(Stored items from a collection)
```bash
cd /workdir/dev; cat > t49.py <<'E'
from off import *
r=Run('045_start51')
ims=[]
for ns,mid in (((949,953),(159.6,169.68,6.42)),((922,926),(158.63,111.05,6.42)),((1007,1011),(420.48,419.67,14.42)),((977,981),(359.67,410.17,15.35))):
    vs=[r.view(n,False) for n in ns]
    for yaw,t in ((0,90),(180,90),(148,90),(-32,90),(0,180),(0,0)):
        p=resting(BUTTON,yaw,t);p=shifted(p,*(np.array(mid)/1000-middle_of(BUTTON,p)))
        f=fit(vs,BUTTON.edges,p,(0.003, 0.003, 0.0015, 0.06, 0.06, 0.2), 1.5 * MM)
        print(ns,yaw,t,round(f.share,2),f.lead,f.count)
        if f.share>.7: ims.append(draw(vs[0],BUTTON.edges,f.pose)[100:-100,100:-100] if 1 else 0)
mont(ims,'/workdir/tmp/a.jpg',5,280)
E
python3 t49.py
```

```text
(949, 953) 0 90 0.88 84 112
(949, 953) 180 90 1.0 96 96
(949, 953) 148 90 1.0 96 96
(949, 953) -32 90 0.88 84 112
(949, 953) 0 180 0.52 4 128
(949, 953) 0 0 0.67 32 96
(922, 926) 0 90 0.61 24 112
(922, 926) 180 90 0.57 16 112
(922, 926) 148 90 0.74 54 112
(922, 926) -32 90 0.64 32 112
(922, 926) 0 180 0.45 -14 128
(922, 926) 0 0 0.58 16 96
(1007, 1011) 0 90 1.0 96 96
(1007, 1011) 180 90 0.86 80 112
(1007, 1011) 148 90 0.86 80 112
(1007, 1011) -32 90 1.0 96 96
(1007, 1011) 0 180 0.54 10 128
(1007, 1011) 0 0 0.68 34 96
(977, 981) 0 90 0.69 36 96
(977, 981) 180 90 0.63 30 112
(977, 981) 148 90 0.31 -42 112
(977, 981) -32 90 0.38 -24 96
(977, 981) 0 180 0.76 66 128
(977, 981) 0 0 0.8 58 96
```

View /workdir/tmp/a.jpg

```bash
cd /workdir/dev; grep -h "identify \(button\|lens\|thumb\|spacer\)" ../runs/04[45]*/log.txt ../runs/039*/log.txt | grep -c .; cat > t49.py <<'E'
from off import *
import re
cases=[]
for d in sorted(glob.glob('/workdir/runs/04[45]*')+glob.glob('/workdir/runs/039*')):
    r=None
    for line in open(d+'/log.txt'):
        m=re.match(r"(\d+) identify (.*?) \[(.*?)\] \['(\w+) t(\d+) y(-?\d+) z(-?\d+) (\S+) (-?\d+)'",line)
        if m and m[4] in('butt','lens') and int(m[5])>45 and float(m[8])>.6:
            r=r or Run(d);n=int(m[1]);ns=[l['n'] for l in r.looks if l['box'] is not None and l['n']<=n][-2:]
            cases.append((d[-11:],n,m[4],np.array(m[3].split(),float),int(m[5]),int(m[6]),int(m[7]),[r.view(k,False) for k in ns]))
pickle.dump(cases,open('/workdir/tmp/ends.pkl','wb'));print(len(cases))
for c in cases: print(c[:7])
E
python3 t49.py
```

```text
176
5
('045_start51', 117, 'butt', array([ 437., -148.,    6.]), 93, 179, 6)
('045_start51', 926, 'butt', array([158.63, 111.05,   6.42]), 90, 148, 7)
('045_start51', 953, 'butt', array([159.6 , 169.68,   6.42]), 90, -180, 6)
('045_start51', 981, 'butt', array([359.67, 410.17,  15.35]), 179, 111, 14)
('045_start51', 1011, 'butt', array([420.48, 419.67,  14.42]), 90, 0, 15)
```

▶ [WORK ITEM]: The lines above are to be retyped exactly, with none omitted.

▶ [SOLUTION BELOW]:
```bash
cd /workdir/dev; cat > t49.py <<'E'
from off import *
r=Run('045_start51')
ims=[]
for ns,mid in (((949,953),(159.6,169.68,6.42)),((922,926),(158.63,111.05,6.42)),((1007,1011),(420.48,419.67,14.42)),((977,981),(359.67,410.17,15.35))):
    vs=[r.view(n,False) for n in ns]
    for yaw,t in ((0,90),(180,90),(148,90),(-32,90),(0,180),(0,0)):
        p=resting(BUTTON,yaw,t);p=shifted(p,*(np.array(mid)/1000-middle_of(BUTTON,p)))
        f=fit(vs,BUTTON.edges,p,(0.003, 0.003, 0.0015, 0.06, 0.06, 0.2), 1.5 * MM)
        print(ns,yaw,t,round(f.share,2),f.lead,f.count)
        if f.share>.7: ims.append(draw(vs[0],BUTTON.edges,f.pose)[100:-100,100:-100] if 1 else 0)
mont(ims,'/workdir/tmp/a.jpg',5,280)
E
python3 t49.py
```

```text
(949, 953) 0 90 0.88 84 112
(949, 953) 180 90 1.0 96 96
(949, 953) 148 90 1.0 96 96
(949, 953) -32 90 0.88 84 112
(949, 953) 0 180 0.52 4 128
(949, 953) 0 0 0.67 32 96
(922, 926) 0 90 0.61 24 112
(922, 926) 180 90 0.57 16 112
(922, 926) 148 90 0.74 54 112
(922, 926) -32 90 0.64 32 112
(922, 926) 0 180 0.45 -14 128
(922, 926) 0 0 0.58 16 96
(1007, 1011) 0 90 1.0 96 96
(1007, 1011) 180 90 0.86 80 112
(1007, 1011) 148 90 0.86 80 112
(1007, 1011) -32 90 1.0 96 96
(1007, 1011) 0 180 0.54 10 128
(1007, 1011) 0 0 0.68 34 96
(977, 981) 0 90 0.69 36 96
(977, 981) 180 90 0.63 30 112
(977, 981) 148 90 0.31 -42 112
(977, 981) -32 90 0.38 -24 96
(977, 981) 0 180 0.76 66 128
(977, 981) 0 0 0.8 58 96
```

View /workdir/tmp/a.jpg

```bash
cd /workdir/dev; grep -h "identify \(button\|lens\|thumb\|spacer\)" ../runs/04[45]*/log.txt ../runs/039*/log.txt | grep -c .; cat > t49.py <<'E'
from off import *
import re
cases=[]
for d in sorted(glob.glob('/workdir/runs/04[45]*')+glob.glob('/workdir/runs/039*')):
    r=None
    for line in open(d+'/log.txt'):
        m=re.match(r"(\d+) identify (.*?) \[(.*?)\] \['(\w+) t(\d+) y(-?\d+) z(-?\d+) (\S+) (-?\d+)'",line)
        if m and m[4] in('butt','lens') and int(m[5])>45 and float(m[8])>.6:
            r=r or Run(d);n=int(m[1]);ns=[l['n'] for l in r.looks if l['box'] is not None and l['n']<=n][-2:]
            cases.append((d[-11:],n,m[4],np.array(m[3].split(),float),int(m[5]),int(m[6]),int(m[7]),[r.view(k,False) for k in ns]))
pickle.dump(cases,open('/workdir/tmp/ends.pkl','wb'));print(len(cases))
for c in cases: print(c[:7])
E
python3 t49.py
```

```text
176
5
('045_start51', 117, 'butt', array([ 437., -148.,    6.]), 93, 179, 6)
('045_start51', 926, 'butt', array([158.63, 111.05,   6.42]), 90, 148, 7)
('045_start51', 953, 'butt', array([159.6 , 169.68,   6.42]), 90, -180, 6)
('045_start51', 981, 'butt', array([359.67, 410.17,  15.35]), 179, 111, 14)
('045_start51', 1011, 'butt', array([420.48, 419.67,  14.42]), 90, 0, 15)
```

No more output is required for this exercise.